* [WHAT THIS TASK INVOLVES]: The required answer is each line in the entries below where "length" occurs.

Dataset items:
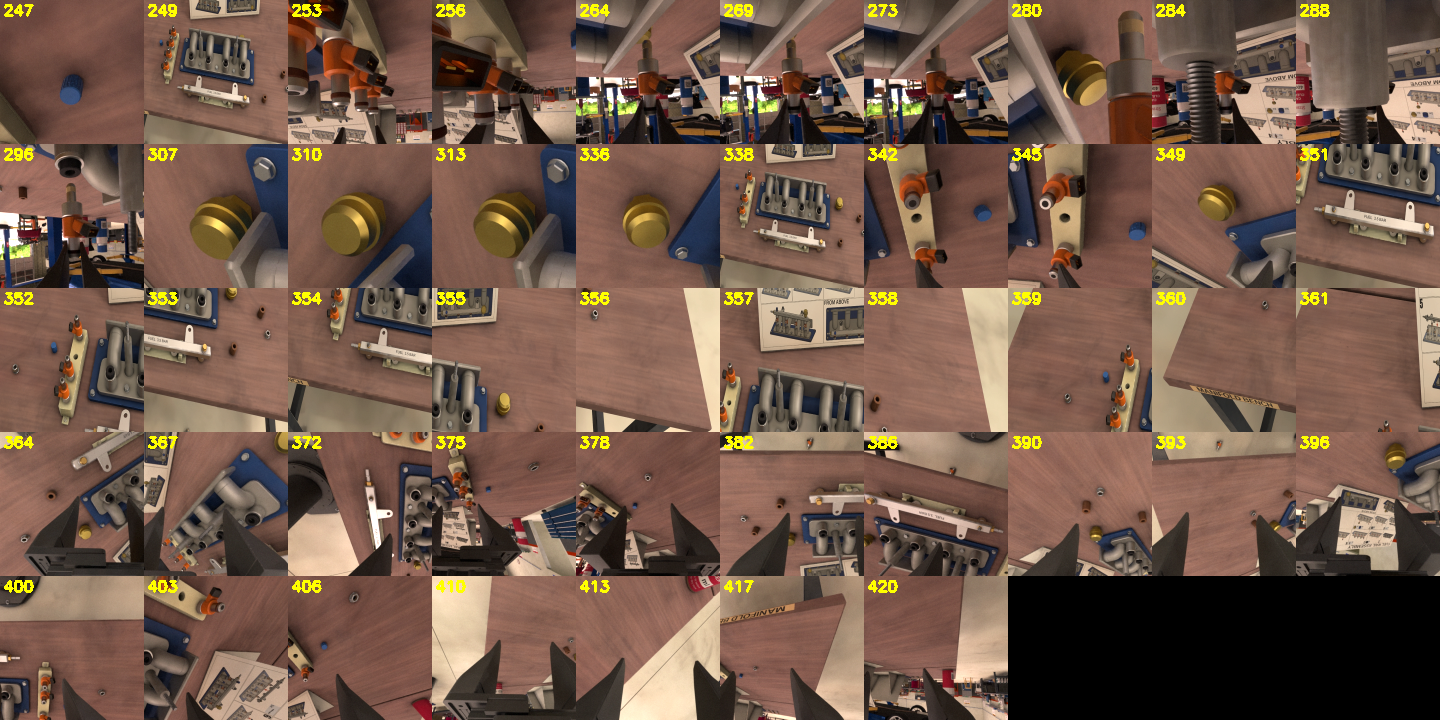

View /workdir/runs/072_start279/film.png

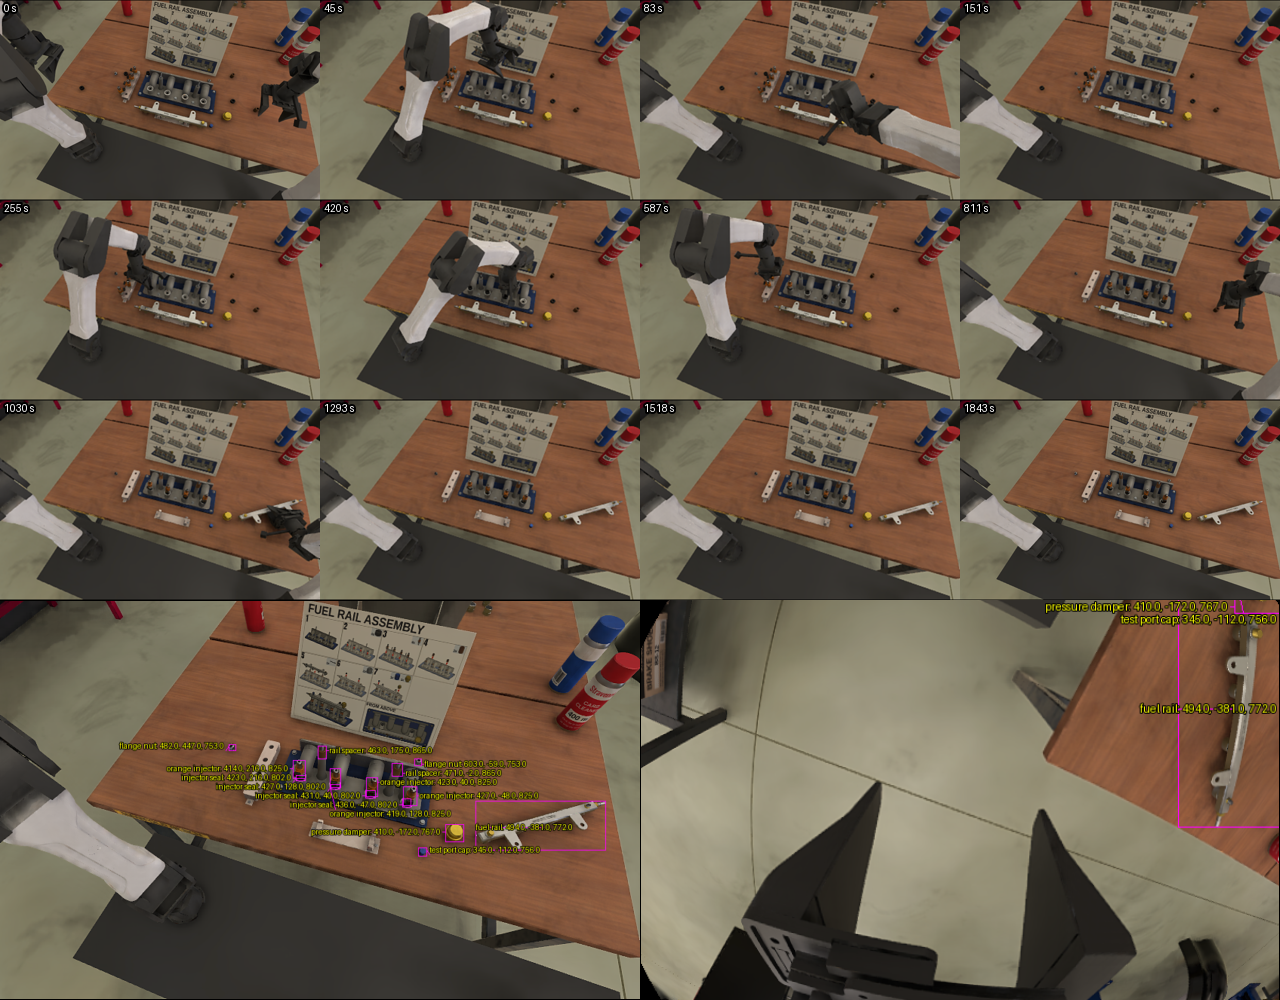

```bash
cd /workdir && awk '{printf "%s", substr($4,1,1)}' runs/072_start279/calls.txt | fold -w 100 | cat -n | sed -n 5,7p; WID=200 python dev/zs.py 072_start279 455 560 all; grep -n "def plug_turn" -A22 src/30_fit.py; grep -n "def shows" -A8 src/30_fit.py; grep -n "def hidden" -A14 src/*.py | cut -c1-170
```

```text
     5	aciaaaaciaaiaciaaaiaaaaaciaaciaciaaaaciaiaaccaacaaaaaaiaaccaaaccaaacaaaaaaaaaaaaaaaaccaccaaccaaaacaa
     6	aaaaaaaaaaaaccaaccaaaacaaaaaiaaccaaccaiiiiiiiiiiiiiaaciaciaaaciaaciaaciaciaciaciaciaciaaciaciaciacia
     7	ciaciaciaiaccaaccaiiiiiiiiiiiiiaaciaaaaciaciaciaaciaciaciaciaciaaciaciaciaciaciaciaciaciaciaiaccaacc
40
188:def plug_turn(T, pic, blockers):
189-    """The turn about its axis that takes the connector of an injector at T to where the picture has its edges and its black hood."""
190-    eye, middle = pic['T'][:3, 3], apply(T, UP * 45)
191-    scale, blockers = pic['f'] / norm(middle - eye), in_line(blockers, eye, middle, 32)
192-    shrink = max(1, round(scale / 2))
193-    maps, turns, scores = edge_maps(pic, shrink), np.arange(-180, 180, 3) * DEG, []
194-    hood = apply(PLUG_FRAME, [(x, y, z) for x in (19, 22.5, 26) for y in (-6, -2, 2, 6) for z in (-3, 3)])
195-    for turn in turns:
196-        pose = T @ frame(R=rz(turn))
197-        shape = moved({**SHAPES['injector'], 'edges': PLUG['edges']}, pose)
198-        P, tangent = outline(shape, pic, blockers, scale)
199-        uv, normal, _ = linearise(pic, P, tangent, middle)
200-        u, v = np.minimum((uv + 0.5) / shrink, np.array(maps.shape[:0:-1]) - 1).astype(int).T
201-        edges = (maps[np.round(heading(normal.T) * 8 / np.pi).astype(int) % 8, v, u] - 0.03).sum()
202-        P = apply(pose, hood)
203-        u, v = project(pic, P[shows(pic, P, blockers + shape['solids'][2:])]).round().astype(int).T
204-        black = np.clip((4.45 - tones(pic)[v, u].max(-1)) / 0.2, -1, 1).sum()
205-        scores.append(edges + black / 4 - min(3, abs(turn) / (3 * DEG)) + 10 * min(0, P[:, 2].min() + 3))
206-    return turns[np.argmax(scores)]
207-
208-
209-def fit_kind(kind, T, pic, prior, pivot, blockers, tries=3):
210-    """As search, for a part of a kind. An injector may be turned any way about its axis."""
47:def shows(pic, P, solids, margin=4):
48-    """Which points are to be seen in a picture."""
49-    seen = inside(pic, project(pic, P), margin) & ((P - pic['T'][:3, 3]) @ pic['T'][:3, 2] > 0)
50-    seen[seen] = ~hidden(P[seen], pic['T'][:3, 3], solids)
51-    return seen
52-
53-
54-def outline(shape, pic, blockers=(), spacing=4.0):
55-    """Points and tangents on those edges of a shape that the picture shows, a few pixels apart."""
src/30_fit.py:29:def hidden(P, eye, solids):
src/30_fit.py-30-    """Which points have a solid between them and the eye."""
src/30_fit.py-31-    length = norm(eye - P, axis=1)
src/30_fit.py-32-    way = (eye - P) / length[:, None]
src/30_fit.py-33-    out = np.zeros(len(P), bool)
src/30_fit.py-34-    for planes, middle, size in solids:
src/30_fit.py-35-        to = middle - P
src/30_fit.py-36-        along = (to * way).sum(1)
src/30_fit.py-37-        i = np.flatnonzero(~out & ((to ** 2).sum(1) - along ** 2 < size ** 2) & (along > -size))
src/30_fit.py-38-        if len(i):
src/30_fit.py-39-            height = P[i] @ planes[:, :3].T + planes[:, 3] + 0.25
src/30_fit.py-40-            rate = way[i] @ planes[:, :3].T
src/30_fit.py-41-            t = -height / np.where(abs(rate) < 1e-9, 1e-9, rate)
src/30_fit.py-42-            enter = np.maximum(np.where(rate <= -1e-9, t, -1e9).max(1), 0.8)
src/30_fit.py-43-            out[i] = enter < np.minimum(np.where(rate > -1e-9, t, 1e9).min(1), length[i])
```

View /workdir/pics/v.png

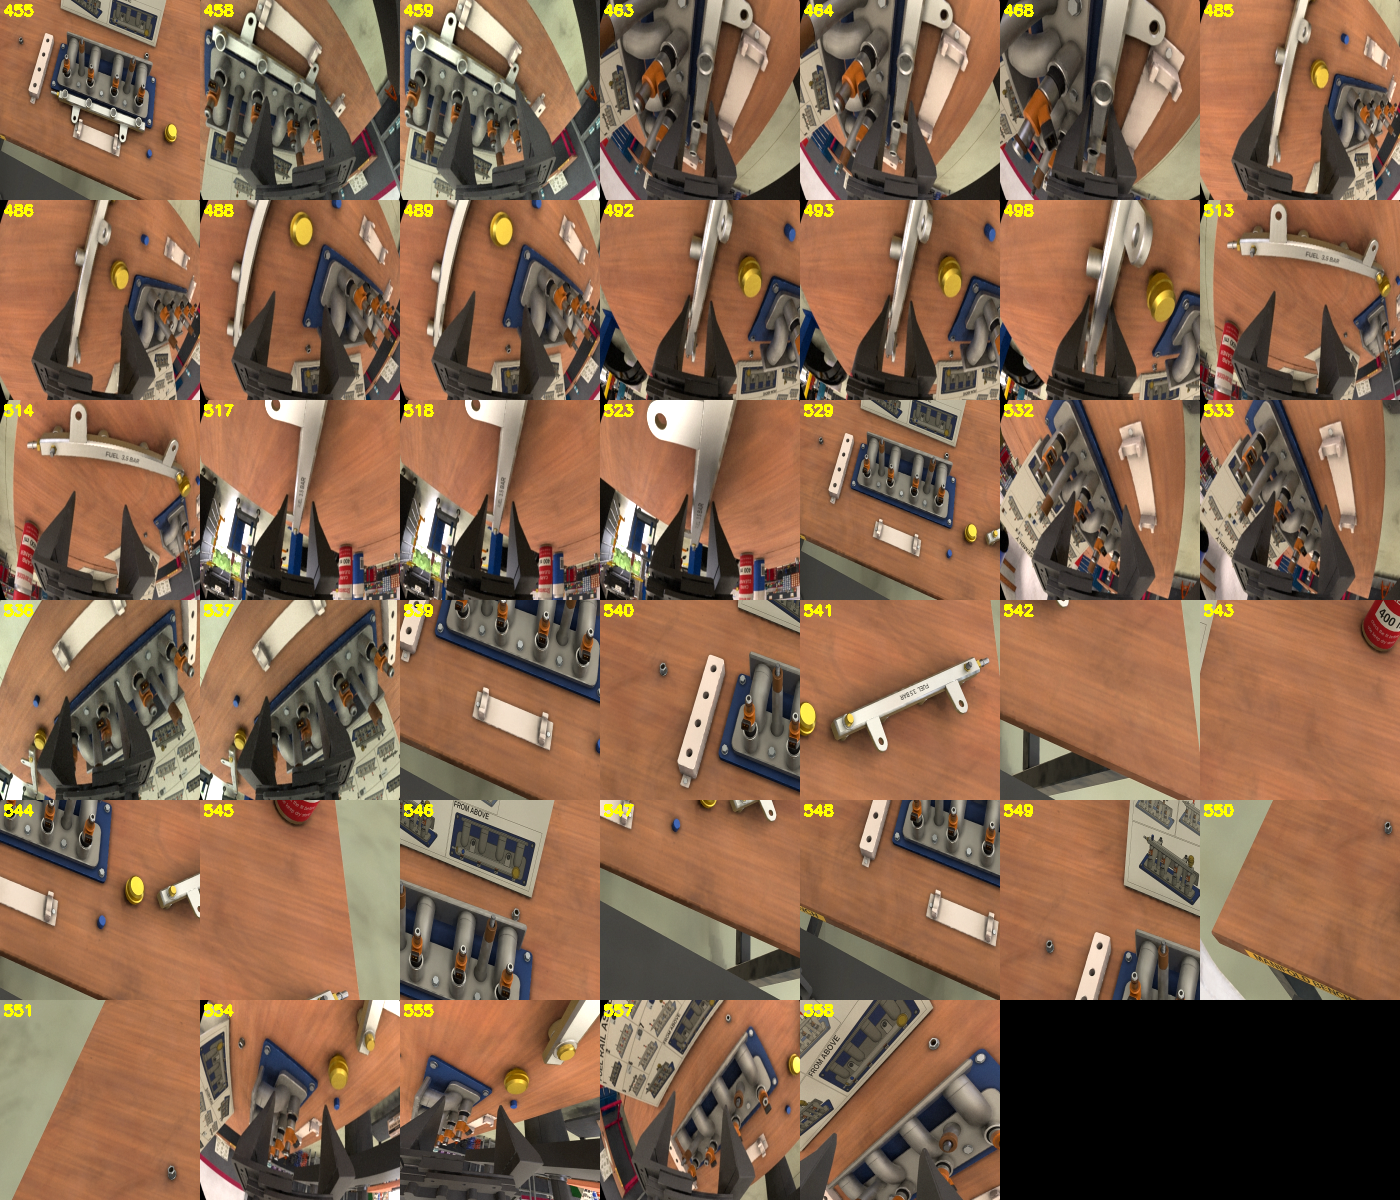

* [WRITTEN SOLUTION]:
src/30_fit.py-31-    length = norm(eye - P, axis=1)
src/30_fit.py-32-    way = (eye - P) / length[:, None]
src/30_fit.py-43-            out[i] = enter < np.minimum(np.where(rate > -1e-9, t, 1e9).min(1), length[i])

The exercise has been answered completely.